Another topic that fascinated Romantics was that of the
supernatural, which was seen most often in American Dark
Romanticism and British Gothic Romances. This part of the
movement was inspired by the Grimm brothers and Hans Christian
Andersen, from which the motif of the doppelgänger
(double) sprung. Heinrich Heine, E.T.A. Hoffman, Adelbert
von Chamisso, Fyodor Dostoevsky and Edgar Allan Poe wrote
novels and short stories on the theme. Perhaps the most
well-known short story on the double is "The Fall of
the House of Usher," by Edgar Allan Poe. Roderick and
Madeleine are twins who share a deadly fate. Through them,
Poe suggests that the intellectually-oriented mind (Roderick)
cannot live without a physically-oriented body (Madeleine).
Simply put, Romanticism in literature was a dopplegänger
itself; on one side, the Dark Romantics and Gothic writers
believed in the inherent evil of man, and on the other side,
the Transcendentalists and Romantic poets believed man was
naturally good.
Emotion and intuition, imagination and innocence-these ideas were the cornerstones of the Romantic movement. To ignore feeling in response to logic was a tragic idea, and it fueled the tenets of Romantic literature until Realism sought to evaluate why it was thought this way. In conclusion, the Romantic movement produced individualistic, unconventional, and unrepressed work the world had not experienced before. Needless to say, the Romantic movement was a renaissance that sought to show the world the importance of emotion and nature, the fascinating depths of the supernatural, and the evils of society and industrialism.
Have you reckon'd a thousand acres much? have you reckon'd the earth much?

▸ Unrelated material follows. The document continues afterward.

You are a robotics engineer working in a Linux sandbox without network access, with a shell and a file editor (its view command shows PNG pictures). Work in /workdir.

Have you practis'd so long to learn to read?
Have you felt so proud to get at the meaning of poems?
Stop this day and night with me and you shall possess the origin of
all poems,
You shall possess the good of the earth and sun, (there are millions
of suns left,)
You shall no longer take things at second or third hand, nor look through
the eyes of the dead, nor feed on the spectres in books,
You shall not look through my eyes either, nor take things from me,
You shall listen to all sides and filter them from your self.-From "Song of Myself" by Walt Whitman (1819-1892)
Sources:
Goethe, Johann Wolfgang von. Faust. Trans. Walter Kaufmann. New York: Anchor Books Doubleday, 1961.
"Romanticism (literature)," Microsoft®
Encarta® Online Encyclopedia 2001
http://encarta.msn.com © 1997-2001 Microsoft Corporation.
All rights reserved.
Noyes, Russell. English Romantic Poetry and Prose. New York: Oxford University Press, 1956.